Les images de ces myriades de criquets pèlerins qui ravagent les cultures en un temps record sont impressionnantes. « Au Kenya, de très larges essaims comme ceux observés en janvier dévorent chaque jour deux fois plus que ce que mange la population du pays en verdure ! », précise Holger Kray, responsable opérationnel agriculture et sécurité alimentaire à la Banque mondiale.

Elle travaille en coopération avec l’Organisation mondiale de l’agriculture (FAO). «Les criquets représentent une double crise pour les pays qui doivent combattre la pandémie de Covid-19», s’alarme David Malpass, le président de la Banque mondiale. Ils exposent les populations les plus pauvres et les plus vulnérables à un risque de crise alimentaire plus élevé.

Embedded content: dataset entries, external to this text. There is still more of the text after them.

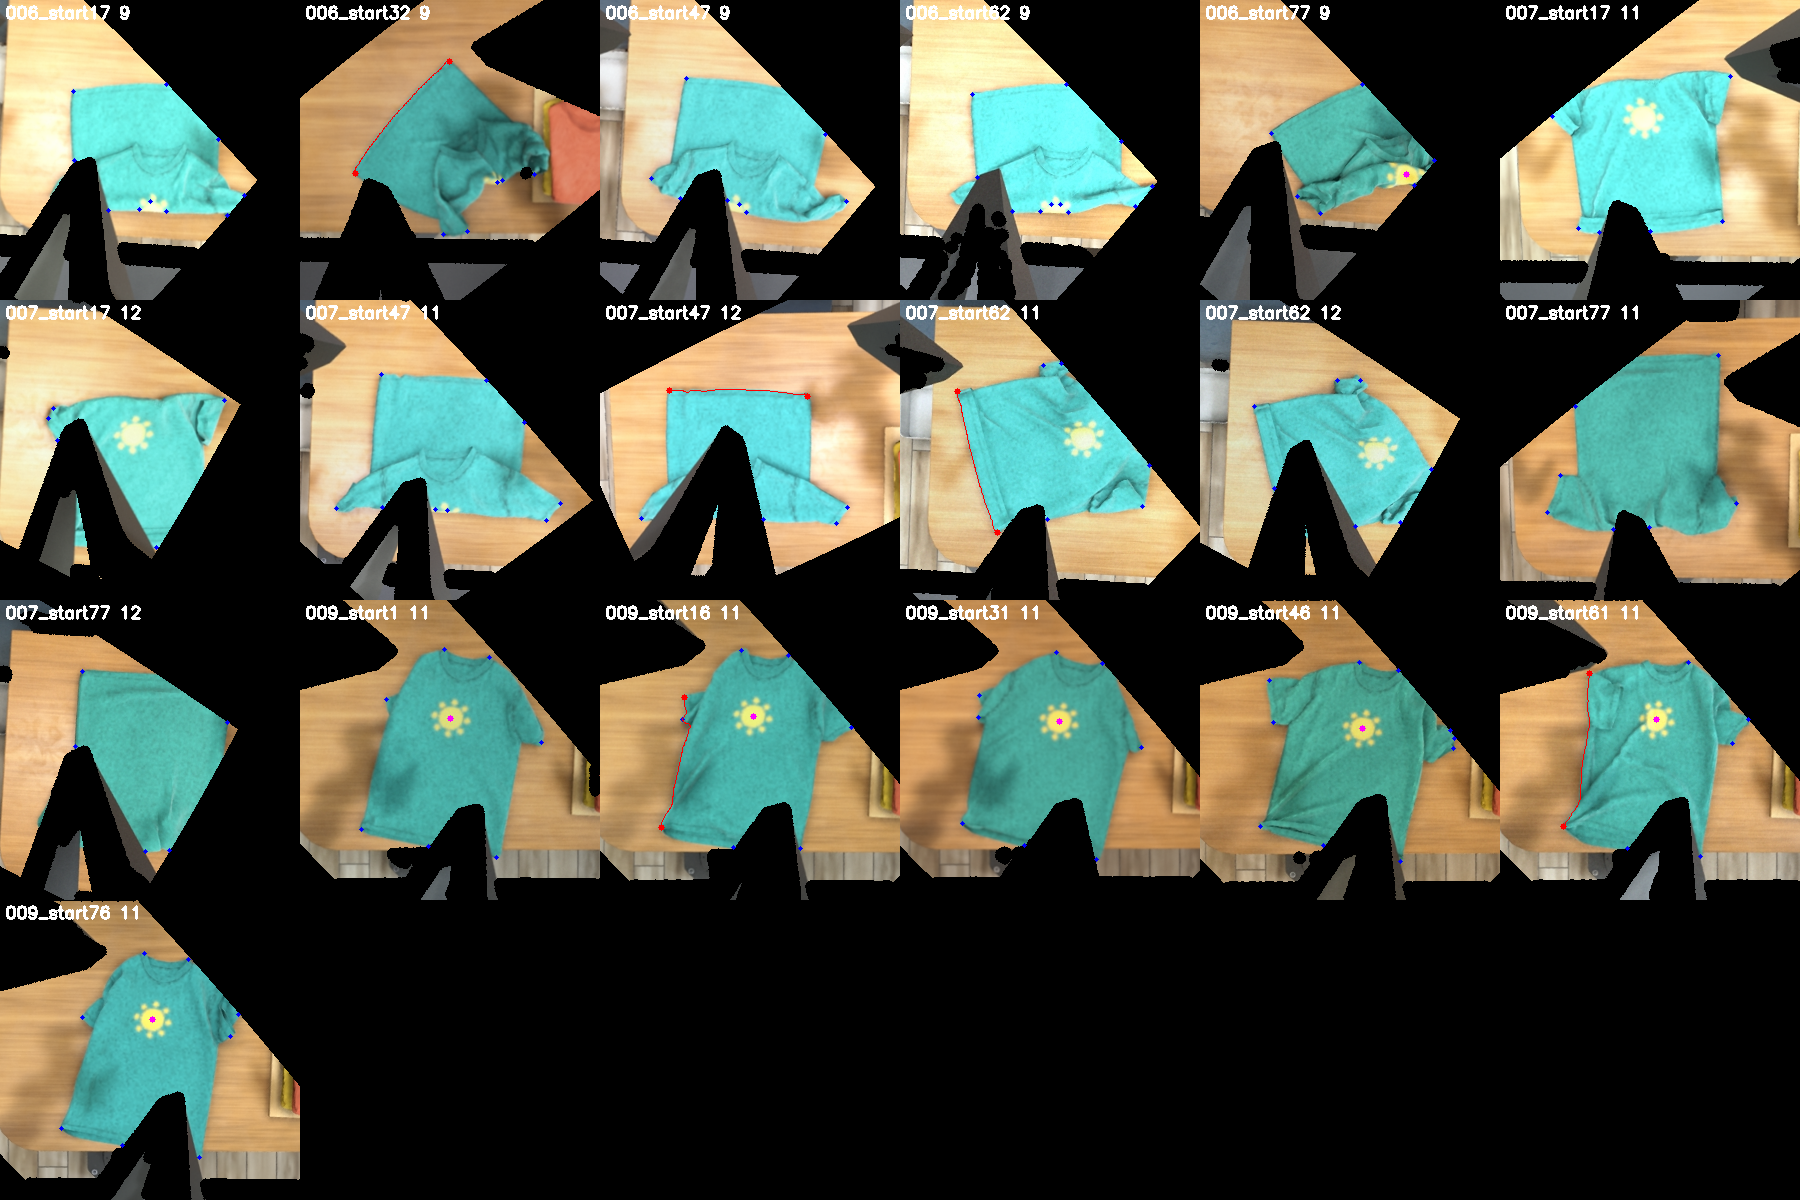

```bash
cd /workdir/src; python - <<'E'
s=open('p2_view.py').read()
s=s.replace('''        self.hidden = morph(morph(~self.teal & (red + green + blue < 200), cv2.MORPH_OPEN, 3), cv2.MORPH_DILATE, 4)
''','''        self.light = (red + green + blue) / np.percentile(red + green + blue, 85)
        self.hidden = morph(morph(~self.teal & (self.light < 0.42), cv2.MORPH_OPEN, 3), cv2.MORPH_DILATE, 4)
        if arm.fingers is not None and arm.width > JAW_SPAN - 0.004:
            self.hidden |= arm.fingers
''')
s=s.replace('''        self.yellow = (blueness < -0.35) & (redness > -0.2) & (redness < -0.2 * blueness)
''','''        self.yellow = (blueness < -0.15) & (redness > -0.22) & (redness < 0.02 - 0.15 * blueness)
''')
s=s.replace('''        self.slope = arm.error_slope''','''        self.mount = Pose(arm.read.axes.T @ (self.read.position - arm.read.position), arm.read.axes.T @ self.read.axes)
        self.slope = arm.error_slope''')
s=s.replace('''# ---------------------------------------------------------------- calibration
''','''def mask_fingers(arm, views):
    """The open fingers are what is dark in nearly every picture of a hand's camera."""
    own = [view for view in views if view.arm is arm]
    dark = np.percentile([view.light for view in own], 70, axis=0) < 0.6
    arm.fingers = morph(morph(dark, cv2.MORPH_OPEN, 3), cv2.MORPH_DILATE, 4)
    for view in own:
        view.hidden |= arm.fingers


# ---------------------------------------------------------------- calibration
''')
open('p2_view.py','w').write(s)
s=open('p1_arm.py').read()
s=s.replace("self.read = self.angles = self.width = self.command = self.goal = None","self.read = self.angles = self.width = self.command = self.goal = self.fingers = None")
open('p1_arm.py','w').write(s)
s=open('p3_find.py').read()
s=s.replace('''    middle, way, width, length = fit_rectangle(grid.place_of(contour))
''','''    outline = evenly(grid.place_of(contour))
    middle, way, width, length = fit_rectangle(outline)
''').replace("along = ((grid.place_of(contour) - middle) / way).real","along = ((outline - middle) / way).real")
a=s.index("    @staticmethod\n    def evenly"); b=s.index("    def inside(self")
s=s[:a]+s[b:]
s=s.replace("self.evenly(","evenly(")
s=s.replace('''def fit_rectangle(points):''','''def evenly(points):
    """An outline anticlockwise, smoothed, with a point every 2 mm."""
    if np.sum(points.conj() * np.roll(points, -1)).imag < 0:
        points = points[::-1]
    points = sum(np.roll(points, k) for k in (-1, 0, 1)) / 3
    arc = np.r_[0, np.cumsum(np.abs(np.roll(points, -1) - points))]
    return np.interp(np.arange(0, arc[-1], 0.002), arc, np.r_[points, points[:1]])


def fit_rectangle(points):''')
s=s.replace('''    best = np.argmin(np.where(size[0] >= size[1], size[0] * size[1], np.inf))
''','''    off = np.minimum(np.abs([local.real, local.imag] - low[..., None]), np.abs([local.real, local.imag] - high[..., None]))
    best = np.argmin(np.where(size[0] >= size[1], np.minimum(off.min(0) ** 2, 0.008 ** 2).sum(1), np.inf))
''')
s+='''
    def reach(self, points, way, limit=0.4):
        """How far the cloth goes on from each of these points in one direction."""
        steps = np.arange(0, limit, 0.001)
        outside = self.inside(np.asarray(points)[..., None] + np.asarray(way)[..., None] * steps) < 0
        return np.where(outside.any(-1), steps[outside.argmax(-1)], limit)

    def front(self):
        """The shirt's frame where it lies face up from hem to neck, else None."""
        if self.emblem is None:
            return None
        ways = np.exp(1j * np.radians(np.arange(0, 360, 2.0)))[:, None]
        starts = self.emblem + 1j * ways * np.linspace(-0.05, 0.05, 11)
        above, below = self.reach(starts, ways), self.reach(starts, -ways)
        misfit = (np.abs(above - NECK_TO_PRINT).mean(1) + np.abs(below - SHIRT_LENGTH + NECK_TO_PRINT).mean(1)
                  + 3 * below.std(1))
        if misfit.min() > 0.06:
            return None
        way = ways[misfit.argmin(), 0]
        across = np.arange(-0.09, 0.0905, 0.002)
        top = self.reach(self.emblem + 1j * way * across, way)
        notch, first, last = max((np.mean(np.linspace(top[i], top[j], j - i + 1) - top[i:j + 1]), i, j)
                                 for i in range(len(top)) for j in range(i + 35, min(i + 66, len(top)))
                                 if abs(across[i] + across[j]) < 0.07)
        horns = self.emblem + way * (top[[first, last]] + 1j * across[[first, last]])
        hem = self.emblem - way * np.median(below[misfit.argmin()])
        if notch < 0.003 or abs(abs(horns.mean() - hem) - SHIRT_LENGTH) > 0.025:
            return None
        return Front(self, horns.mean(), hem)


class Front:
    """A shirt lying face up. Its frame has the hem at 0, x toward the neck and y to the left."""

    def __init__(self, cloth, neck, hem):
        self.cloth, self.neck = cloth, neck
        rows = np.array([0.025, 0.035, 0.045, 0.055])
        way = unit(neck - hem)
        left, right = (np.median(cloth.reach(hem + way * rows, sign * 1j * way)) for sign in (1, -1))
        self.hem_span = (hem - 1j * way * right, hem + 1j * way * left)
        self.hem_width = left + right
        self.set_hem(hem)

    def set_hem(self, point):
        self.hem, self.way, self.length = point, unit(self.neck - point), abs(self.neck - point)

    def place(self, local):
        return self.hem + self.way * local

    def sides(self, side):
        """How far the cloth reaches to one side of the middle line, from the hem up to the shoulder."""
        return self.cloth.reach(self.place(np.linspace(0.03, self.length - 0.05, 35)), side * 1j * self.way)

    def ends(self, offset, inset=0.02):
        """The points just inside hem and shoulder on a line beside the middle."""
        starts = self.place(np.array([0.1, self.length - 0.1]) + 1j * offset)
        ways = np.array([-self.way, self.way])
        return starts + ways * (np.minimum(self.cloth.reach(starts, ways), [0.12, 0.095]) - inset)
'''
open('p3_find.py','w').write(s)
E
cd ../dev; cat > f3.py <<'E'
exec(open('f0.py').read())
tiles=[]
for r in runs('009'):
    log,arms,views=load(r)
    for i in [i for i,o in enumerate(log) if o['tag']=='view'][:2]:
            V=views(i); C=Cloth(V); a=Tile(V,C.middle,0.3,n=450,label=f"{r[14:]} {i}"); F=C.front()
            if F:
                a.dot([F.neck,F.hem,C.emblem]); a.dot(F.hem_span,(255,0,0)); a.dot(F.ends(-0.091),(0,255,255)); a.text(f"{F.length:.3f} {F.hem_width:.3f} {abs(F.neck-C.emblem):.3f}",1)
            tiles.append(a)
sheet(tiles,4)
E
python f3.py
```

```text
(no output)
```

L’adage : « un malheur n’arrive jamais seul » s’applique malheureusement cette année à l’Afrique de l’Est. A la suite de pluies exceptionnelles, la région subit sa pire invasion de criquets en 70 ans. L’argent de la Banque Mondiale ira directement aux familles, aux éleveurs, agriculteurs, à l’achat d’engrais et de graines ainsi qu’au financement des mécanismes de surveillance et d’alerte.

Cyril Ferrand de la FAO décrit une situation « très préoccupante avec de plus en plus de nuées en train de se former, créant une menace sans précédent pour la sécurité alimentaire ». En effet, avec les pluies, les cultures sur le point de pousser n’auront plus qu’à être dévorées par les insectes. Des précipitations qui ont fait des centaines de morts, avec inondations, glissements de terrain, et destructions en tout genre. Le lac Victoria atteint par exemple des niveaux jamais observés.

Et le cercle vicieux s’agrandit, puisque les pluies ont déclenché une épidémie de choléra au Kenya, avec déjà plus de 500 malades.

Tout cela dans le contexte du Covid-19 qui frappe violemment des économies fragiles et entrave l’action humanitaire. Exemple au Soudan du Sud, où après un massacre ethnique et des centaines de morts le week-end dernier, le CICR dit avoir beaucoup de mal à intervenir à cause des restrictions imposées par le coronavirus. Cela veut dire des difficultés pour les transports, les déplacements et la baisse du nombre de lits. L’organisation prédit de nombreux morts supplémentaires, car les blessés ne pourront pas être soignés.